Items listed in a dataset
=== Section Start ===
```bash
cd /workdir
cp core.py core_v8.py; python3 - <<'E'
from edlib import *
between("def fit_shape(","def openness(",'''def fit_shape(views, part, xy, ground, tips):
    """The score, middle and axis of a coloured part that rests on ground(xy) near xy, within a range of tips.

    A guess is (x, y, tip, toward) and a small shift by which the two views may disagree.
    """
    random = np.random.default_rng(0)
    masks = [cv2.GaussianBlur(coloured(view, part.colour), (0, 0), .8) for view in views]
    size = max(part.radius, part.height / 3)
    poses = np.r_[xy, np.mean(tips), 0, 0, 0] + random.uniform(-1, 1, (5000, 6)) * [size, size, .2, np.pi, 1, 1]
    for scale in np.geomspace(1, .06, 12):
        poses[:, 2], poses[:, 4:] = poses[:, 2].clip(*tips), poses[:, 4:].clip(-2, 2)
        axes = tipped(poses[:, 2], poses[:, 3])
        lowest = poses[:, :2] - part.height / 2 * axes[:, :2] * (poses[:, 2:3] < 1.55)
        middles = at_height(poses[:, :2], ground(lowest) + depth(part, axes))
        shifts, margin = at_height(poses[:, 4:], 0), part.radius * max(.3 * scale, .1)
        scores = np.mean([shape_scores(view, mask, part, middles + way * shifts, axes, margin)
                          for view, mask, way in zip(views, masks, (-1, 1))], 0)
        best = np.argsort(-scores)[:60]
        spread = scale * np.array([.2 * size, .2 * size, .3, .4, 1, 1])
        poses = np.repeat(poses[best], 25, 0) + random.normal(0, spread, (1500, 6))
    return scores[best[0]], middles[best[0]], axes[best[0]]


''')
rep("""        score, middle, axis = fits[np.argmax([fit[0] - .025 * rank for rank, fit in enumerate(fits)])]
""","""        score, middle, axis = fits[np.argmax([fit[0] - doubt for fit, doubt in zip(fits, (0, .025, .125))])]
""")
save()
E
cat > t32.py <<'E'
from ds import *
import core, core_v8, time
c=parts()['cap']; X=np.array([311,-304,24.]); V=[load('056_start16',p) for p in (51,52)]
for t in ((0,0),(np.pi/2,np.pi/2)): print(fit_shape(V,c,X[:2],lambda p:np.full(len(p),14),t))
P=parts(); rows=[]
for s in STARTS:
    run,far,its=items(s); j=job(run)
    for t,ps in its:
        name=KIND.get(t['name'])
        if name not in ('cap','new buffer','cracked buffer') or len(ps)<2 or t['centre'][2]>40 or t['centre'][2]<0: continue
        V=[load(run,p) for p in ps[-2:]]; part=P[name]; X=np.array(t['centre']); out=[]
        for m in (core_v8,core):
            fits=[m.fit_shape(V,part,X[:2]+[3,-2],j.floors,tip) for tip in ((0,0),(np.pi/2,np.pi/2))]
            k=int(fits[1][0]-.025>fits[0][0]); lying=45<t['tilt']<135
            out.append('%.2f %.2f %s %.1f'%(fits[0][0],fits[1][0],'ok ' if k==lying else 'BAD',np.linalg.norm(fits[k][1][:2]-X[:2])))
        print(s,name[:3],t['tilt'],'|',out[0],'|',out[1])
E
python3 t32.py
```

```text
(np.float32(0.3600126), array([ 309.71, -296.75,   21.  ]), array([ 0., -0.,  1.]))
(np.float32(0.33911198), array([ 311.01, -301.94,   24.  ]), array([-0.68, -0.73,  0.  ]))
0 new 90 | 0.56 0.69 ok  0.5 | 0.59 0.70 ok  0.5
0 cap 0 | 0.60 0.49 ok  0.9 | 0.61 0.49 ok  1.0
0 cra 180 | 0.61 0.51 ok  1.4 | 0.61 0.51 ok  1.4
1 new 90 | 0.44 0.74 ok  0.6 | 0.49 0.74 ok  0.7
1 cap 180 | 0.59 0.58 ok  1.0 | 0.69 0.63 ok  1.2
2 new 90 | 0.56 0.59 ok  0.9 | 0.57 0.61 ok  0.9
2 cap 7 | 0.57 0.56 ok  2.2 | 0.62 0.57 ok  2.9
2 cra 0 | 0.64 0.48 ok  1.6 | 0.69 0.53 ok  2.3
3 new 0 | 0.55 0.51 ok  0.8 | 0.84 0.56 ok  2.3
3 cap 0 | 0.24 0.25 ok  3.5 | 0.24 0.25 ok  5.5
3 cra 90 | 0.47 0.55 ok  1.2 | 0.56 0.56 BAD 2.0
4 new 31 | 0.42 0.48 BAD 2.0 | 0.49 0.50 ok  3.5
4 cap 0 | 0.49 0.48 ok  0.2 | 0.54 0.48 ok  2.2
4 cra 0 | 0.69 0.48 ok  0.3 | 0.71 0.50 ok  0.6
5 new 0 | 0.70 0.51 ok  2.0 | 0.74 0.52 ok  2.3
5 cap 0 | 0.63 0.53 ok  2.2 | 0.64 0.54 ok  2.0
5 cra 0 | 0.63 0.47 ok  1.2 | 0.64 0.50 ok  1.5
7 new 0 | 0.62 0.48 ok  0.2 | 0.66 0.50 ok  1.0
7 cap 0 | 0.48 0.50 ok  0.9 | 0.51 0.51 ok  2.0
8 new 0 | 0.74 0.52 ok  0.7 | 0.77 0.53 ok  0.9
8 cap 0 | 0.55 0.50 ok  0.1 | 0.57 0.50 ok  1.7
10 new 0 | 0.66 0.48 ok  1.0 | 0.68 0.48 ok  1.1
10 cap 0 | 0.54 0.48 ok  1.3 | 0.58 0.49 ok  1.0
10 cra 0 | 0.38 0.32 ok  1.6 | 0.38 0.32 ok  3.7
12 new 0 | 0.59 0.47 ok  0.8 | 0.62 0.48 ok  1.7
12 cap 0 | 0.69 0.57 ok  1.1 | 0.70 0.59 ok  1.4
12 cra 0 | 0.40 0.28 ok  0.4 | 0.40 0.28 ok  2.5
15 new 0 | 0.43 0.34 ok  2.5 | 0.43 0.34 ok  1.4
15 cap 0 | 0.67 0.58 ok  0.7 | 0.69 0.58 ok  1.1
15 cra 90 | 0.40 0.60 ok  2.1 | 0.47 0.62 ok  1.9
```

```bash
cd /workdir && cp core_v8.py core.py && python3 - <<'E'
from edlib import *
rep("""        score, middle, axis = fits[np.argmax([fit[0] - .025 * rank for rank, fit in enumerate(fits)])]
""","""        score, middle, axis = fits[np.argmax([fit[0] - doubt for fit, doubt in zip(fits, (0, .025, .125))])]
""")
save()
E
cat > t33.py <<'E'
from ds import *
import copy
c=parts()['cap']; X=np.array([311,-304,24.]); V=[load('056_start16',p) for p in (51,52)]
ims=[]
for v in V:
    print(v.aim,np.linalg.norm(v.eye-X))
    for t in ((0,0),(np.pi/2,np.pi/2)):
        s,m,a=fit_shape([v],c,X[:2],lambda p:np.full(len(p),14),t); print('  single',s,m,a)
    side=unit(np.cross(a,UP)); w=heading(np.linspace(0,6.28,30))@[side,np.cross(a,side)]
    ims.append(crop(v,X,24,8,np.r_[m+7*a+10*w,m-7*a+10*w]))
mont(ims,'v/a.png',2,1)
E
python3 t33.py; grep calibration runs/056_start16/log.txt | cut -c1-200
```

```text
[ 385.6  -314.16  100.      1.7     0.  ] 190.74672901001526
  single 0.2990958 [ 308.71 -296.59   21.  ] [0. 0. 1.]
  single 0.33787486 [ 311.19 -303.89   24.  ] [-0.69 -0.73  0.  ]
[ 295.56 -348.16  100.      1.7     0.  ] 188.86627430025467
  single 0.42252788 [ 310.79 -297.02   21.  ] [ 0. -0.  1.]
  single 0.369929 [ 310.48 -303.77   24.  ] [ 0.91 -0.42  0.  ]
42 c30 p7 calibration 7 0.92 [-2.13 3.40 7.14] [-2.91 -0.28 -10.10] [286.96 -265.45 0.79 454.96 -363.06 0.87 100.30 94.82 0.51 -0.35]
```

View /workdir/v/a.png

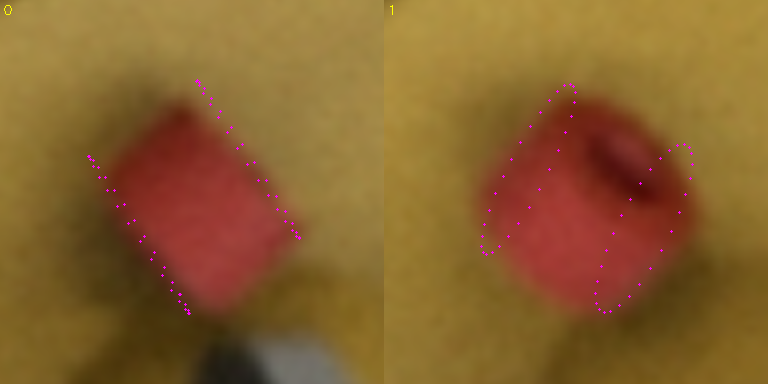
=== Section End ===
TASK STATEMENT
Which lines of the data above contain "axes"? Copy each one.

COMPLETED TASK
        axes = tipped(poses[:, 2], poses[:, 3])
        lowest = poses[:, :2] - part.height / 2 * axes[:, :2] * (poses[:, 2:3] < 1.55)
        middles = at_height(poses[:, :2], ground(lowest) + depth(part, axes))
        scores = np.mean([shape_scores(view, mask, part, middles + way * shifts, axes, margin)
    return scores[best[0]], middles[best[0]], axes[best[0]]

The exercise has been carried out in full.